Le roman décrit sa solitude et ses souvenirs dans une société de plus en plus intolérante. C’est un récit poétique sur la puissance des mots et des livres face à l’obscurantisme. Boualem se réfugie dans ses souvenirs d’enfance et dans la contemplation mélancolique du paysage de sa ville. Il résiste en continuant à rêver et à penser librement. Mais il pressent la fin tragique qui l’attend dans ce climat de haine et de fanatisme.
Dans le roman, le narrateur décrit l’arrivée au pouvoir d’un régime intégriste religieux de manière très critique.
Il les appelle notamment les « Frères Vigilants » et montre comment ils imposent progressivement leur vision rigoriste de la religion dans la société.
Le narrateur insiste sur leur volonté d’imposer par la force leurs certitudes et leur mépris pour le dialogue. Ils sont décrits comme des fanatiques obsédés par la purification de la société et le rejet de toute pensée critique.
Leur jeunesse embrigadée est présentée comme déshumanisée, prête à la violence et au sacrifice au nom de la foi. Le narrateur souligne l’absurdité de certaines de leurs interdictions, comme l’interdiction de la météo à la télévision.
En bref, le narrateur présente les nouveaux maîtres du pays de manière très négative, comme des illuminés tyranniques étouffant les libertés et imposant leur vision étroite au reste de la société. Il insiste sur la menace qu’ils représentent pour la pensée libre.

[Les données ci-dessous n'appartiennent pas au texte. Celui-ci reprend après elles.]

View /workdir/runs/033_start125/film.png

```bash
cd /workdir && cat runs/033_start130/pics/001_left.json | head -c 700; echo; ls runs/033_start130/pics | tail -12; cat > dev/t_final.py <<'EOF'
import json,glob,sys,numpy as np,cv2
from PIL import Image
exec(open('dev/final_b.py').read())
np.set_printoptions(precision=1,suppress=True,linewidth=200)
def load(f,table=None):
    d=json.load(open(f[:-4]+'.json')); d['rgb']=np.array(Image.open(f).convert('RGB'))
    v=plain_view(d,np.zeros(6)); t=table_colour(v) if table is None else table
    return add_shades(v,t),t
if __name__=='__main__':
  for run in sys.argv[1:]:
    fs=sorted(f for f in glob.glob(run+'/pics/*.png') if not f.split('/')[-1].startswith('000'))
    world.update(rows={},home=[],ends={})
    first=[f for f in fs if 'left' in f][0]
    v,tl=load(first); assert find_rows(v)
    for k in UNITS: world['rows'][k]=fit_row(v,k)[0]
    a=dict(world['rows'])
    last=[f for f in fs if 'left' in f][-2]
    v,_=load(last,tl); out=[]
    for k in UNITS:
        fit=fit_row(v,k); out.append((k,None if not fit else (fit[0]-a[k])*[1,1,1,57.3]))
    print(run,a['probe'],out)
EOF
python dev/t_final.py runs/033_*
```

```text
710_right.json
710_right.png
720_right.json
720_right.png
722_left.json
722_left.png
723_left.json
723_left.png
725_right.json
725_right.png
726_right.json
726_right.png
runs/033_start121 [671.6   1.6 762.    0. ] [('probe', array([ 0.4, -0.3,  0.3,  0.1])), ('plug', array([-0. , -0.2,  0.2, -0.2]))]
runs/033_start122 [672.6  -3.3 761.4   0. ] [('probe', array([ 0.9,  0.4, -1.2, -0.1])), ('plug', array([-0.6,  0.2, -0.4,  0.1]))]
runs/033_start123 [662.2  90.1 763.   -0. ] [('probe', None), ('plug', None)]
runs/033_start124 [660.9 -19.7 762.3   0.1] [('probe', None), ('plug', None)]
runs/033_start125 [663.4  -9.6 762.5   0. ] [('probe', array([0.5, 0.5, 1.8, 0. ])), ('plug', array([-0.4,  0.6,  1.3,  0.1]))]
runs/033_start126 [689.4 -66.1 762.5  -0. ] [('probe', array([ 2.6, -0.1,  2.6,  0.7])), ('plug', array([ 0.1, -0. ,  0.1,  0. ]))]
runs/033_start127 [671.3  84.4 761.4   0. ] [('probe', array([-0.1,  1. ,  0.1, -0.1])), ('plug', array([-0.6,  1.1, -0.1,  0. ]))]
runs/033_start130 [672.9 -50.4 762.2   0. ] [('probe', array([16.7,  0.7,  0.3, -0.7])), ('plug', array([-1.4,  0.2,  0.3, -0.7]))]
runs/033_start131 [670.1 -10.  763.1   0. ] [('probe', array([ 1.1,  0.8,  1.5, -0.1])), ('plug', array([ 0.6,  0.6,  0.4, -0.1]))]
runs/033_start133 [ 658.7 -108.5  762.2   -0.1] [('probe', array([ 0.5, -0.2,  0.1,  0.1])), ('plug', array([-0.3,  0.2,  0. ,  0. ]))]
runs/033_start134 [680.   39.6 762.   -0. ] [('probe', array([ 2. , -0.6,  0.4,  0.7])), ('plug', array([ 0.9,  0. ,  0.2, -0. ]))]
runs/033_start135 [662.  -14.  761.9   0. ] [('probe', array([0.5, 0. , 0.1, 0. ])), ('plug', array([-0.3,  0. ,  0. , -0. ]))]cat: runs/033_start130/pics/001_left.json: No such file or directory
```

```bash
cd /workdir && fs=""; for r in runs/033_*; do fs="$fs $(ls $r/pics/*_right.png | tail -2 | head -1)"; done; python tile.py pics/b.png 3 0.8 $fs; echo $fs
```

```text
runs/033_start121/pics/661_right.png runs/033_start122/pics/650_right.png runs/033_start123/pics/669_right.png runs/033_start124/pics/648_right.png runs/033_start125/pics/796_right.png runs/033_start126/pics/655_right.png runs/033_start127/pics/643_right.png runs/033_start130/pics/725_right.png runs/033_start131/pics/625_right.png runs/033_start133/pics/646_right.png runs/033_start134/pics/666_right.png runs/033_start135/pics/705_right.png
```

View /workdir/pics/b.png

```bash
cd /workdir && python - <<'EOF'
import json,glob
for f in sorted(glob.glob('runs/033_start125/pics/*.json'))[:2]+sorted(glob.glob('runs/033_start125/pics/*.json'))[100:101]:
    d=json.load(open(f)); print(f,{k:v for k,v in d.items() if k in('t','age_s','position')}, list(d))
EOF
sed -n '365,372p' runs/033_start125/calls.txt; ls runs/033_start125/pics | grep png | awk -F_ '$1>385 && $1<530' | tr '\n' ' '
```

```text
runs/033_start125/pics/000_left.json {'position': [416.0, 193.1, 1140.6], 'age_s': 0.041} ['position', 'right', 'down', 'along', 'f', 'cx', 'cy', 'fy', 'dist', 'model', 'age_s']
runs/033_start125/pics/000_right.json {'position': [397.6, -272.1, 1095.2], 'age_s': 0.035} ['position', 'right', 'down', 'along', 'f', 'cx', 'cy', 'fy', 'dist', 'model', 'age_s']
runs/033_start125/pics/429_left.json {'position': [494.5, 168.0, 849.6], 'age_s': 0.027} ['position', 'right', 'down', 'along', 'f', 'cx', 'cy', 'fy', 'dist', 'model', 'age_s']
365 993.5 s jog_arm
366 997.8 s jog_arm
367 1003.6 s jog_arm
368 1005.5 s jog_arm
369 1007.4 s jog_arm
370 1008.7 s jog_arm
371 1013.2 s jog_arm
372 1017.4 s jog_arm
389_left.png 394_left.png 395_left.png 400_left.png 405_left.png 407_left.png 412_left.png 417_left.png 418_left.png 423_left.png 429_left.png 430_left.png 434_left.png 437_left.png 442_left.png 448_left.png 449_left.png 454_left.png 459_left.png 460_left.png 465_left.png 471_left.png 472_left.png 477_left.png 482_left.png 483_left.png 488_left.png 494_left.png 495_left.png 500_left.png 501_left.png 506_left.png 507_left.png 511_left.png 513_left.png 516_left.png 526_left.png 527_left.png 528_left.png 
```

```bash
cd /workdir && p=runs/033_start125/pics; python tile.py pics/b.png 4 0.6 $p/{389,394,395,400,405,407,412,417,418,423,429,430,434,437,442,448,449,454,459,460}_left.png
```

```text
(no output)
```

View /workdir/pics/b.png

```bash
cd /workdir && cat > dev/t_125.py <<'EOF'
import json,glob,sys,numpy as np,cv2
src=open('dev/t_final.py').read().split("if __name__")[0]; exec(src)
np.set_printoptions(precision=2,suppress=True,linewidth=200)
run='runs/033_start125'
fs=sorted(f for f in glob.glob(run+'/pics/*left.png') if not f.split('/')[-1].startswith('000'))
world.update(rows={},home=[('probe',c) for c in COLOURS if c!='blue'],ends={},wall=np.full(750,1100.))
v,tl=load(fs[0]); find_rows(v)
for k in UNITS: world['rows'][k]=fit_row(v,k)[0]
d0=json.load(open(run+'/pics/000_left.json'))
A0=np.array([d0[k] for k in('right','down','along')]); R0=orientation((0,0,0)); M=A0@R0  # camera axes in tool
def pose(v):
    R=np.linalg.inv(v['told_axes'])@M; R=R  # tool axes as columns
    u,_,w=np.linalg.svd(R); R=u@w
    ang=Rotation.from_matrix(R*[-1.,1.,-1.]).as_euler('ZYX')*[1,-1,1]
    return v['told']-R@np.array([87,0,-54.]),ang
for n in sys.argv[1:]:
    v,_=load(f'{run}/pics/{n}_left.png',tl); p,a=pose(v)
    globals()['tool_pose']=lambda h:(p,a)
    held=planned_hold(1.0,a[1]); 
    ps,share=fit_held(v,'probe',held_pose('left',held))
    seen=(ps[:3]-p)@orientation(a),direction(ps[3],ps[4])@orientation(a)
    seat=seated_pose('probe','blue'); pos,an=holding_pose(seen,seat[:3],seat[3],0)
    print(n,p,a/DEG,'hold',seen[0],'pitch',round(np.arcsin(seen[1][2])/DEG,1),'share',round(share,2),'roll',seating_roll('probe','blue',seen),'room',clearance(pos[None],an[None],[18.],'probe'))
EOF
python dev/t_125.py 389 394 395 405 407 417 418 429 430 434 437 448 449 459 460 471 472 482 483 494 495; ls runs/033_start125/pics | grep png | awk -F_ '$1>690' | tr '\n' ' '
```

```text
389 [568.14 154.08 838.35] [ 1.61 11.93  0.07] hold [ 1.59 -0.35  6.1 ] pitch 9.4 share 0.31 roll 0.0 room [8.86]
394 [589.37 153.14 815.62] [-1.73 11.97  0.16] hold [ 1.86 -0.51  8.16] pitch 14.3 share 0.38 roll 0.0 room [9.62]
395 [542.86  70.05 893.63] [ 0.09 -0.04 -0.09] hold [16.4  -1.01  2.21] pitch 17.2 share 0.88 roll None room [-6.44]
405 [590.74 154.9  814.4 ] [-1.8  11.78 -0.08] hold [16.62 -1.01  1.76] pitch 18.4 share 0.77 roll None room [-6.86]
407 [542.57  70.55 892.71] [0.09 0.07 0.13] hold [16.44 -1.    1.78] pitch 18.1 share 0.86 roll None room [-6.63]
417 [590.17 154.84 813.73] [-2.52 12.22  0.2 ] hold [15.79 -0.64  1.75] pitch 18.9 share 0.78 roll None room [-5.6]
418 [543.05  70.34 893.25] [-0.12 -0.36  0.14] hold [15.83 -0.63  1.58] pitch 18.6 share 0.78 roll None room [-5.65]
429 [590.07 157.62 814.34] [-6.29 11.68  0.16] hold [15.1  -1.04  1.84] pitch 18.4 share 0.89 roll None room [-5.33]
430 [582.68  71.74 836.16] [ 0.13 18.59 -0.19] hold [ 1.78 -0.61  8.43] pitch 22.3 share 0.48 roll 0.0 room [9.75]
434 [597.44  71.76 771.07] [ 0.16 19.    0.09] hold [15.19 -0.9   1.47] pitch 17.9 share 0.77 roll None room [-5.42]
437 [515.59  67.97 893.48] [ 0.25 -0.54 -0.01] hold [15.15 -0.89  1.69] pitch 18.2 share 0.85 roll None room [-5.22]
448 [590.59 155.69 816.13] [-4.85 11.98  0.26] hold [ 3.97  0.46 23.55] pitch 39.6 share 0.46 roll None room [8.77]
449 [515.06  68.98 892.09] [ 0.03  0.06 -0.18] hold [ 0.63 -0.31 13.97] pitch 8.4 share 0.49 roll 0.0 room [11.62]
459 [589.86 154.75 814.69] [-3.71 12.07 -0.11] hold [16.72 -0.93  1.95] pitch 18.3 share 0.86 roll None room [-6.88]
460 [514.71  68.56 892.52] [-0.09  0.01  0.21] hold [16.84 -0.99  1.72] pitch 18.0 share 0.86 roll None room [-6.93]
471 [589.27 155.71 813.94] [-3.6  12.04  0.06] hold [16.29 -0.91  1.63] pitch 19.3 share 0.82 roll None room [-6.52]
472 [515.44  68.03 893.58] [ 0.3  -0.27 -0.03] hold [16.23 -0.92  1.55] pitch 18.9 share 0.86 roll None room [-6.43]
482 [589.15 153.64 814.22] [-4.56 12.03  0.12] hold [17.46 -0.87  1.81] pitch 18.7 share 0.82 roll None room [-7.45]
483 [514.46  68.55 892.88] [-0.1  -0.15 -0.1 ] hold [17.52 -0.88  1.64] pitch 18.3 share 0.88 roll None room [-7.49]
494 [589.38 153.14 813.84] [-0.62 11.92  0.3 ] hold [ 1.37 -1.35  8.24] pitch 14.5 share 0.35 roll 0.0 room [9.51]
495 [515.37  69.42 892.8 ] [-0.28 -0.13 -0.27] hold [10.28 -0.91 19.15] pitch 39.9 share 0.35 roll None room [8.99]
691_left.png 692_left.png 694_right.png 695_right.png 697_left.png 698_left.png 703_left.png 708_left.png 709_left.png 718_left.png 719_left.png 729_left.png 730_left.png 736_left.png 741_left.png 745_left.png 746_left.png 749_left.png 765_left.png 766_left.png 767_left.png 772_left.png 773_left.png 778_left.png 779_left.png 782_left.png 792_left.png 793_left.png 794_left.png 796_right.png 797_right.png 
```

Nous illustrons par quelques passages du roman montrant les changements imposés par les Frères Vigilants :
– « La route est dégagée. Quelques voitures doublent comme des bolides sur les tronçons rectilignes. De temps en temps, une monstrueuse moto verte à gros cylindres se place au niveau d’une voiture dont elle épouse la vitesse. Casque et collier de barbe de rigueur, un Frère Vigilant détaille le véhicule suspecté. »
– « Des panneaux de signalisation défilent à un rythme régulier. Nul n’est au-dessus de la Foi. Dieu extermine les usuriers. Malheur à un peuple dont une femme conduit les affaires. Il anéantira nos ennemis. Si tu es malade, seul Lui peut te guérir. »
– « La première pierre à l’atteindre a été lancée par une fille. Douze ans, pas plus. Mais une fille déjà mûre, une personne du temps présent, installée dans la logique limpide de l’exclusion et de la lapidation. »
– « La librairie a été fermée. Le comité de préservation de la morale collective a décidé d’affecter le local à un usage à la fois plus rentable et plus honorable – mais qu’il ne précise pas pour l’instant. »
– « Les mosquées, les universités, la radio, la télévision et même les clubs sportifs ont été mobilisés pour répandre le nouveau savoir. »
On voit bien à travers ces extraits la mainmise des Frères Vigilants sur l’espace public, à travers la propagande, la surveillance et la répression.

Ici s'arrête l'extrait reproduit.